ーードジャーというキャラクターの魅力は何だと思いますか。
佐野 自分に誇りと自信を持っていて、たくましく人生を思い切り楽しんでいるところかなと思います。スリに手を染める悪賢いギャング団の1人でありながらも、子どもなのに大人の紳士みたいな気遣いが出来たり、フェイギンからは一目置かれ、オリバーの心を一瞬で掴み、ギャングからは慕われるなど、周りの人を強く惹き付ける不思議な魅力がある…そのギャップが本当に魅力的です。僕の課題は「力強さ」なので、ドジャーの魅力を最大限引き出せるように本番までに研究して、強いエネルギーがお客様全員に届くくらいパワフルなドジャーを目指します。

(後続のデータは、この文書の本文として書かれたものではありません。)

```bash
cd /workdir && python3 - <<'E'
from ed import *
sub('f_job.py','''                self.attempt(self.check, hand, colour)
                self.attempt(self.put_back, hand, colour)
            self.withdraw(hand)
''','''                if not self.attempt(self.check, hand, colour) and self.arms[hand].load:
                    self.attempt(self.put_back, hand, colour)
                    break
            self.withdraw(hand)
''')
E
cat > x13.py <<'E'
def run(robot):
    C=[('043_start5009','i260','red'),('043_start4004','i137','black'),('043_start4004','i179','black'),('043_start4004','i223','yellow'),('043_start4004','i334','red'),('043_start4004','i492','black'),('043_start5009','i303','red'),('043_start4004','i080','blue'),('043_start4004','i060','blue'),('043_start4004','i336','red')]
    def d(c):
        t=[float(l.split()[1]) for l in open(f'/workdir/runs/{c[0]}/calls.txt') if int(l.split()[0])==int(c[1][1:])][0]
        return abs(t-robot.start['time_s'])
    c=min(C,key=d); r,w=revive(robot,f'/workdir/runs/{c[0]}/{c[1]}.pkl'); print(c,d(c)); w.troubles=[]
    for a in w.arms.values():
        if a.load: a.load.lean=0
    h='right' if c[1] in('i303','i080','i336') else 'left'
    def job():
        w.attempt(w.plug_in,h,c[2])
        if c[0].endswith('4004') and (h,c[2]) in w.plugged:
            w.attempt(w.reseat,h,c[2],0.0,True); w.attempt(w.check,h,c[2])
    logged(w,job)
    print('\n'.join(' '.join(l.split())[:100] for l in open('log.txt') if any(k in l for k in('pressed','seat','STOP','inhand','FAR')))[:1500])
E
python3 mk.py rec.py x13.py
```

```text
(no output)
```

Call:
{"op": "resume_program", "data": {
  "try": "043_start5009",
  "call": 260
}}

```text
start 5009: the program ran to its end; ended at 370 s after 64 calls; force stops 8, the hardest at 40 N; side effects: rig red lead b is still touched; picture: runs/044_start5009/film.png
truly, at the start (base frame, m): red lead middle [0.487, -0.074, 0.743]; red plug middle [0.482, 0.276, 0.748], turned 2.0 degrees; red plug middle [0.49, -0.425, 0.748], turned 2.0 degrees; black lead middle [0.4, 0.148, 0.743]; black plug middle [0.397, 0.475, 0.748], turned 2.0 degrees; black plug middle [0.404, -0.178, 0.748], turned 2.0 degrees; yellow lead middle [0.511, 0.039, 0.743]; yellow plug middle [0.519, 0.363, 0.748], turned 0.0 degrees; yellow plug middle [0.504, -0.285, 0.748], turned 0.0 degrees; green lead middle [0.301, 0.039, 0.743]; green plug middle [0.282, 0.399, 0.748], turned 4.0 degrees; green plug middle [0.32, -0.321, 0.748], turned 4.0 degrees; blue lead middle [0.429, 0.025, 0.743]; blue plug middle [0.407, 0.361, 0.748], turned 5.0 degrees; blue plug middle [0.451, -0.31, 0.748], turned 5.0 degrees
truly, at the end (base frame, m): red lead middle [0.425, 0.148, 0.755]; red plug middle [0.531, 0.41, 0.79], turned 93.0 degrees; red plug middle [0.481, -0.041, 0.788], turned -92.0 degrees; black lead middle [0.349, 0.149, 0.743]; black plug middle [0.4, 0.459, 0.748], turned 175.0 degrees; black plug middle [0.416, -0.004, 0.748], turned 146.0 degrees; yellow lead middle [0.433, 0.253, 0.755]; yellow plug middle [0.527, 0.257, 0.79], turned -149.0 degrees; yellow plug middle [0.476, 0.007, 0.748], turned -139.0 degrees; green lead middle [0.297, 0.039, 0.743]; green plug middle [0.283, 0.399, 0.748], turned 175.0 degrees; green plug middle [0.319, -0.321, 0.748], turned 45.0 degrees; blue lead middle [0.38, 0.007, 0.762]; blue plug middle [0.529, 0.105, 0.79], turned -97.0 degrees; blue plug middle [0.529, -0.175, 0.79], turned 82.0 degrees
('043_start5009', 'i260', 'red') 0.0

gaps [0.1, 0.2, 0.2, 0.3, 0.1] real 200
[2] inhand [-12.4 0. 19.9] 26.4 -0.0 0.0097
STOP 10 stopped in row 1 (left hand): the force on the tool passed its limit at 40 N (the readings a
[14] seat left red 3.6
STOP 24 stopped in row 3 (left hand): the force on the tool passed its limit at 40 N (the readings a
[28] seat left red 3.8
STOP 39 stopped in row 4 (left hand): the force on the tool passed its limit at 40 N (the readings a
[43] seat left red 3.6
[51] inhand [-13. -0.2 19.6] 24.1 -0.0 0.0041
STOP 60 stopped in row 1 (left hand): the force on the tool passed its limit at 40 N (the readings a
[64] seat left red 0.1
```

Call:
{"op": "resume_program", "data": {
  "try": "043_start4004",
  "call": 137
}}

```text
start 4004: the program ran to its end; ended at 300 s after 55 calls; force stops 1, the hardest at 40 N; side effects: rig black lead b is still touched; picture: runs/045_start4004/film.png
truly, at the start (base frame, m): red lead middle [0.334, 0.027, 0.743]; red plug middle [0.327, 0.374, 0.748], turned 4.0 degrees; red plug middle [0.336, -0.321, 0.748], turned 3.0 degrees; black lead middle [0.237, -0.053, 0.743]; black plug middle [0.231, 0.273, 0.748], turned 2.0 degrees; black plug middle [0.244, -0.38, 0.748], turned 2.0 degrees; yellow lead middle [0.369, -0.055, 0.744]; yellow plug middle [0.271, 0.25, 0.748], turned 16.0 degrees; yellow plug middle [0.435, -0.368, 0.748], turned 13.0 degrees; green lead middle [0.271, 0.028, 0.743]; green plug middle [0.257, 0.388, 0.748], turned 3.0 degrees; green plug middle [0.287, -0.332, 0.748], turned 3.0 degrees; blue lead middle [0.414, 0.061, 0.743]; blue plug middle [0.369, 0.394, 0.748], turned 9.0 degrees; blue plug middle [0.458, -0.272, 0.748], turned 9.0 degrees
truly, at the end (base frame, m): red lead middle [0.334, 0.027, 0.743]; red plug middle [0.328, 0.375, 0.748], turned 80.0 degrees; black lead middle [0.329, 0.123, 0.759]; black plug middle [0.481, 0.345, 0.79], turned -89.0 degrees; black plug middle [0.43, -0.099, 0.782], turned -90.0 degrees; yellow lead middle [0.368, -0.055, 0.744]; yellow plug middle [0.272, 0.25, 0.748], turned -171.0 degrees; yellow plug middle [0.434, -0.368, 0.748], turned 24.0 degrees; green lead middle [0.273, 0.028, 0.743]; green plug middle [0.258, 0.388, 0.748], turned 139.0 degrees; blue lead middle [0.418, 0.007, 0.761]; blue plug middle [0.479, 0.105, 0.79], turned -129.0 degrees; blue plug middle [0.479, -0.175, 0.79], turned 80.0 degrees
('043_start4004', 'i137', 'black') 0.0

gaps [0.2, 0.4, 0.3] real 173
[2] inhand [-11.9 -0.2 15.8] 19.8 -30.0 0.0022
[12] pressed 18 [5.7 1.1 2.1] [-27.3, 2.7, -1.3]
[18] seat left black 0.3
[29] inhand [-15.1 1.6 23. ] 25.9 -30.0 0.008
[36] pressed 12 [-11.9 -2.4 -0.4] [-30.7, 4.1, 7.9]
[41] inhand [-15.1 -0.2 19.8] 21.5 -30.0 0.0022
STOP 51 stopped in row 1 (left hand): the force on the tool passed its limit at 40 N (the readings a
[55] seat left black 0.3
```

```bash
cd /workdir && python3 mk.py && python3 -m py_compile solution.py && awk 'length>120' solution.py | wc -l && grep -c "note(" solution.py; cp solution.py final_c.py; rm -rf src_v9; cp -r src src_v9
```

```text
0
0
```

ーーあなたの考える、ミュージカル『オリバー!』の魅力とは?
佐野 沢山あるけれど、まずは音楽なのかなと思います。シーンの切り替わりで雰囲気が変わったり、聞いているだけで情景が目に浮かびます。そして、ストーリーも素敵です。作品に登場する全員が、それぞれの置かれた環境の中でもがきながらも、自分らしく、人生を楽しく生きようとしている所が、とても魅力的だと思います。お客様にもそのエネルギーが届くように全員で力を合わせて頑張ります。今回は、お芝居やダンスも、お稽古を進めながら、1から2021年日本公演のオリジナルを作っているので、お話を知っていたり、「オリバー!」を観たことがある方にも新鮮に楽しんでいただけると思います。
ーー改めて、公演に向けた意気込みとSPICE読者へのメッセージをお願いします。
佐野 昨年から、新型コロナウイルスの影響で沢山の舞台が中止、延期になりました。幕が上がること、お客様に観ていただけること、出演者の1人として舞台に立てることは、本当に奇跡的なことだと思います。どんな時も感謝を忘れず、毎公演を大切に、全力で演じます。どんな厳しい環境でも誇りや自信を持って仲間たちと一緒に前向きに人生を楽しむドジャーを通して、少しでもお客様が笑顔に、元気になっていただけたら、そして「明日もがんばろう!」と思っていただけたら、本当に嬉しいです! 劇場でお待ちしております。応援、よろしくお願いします!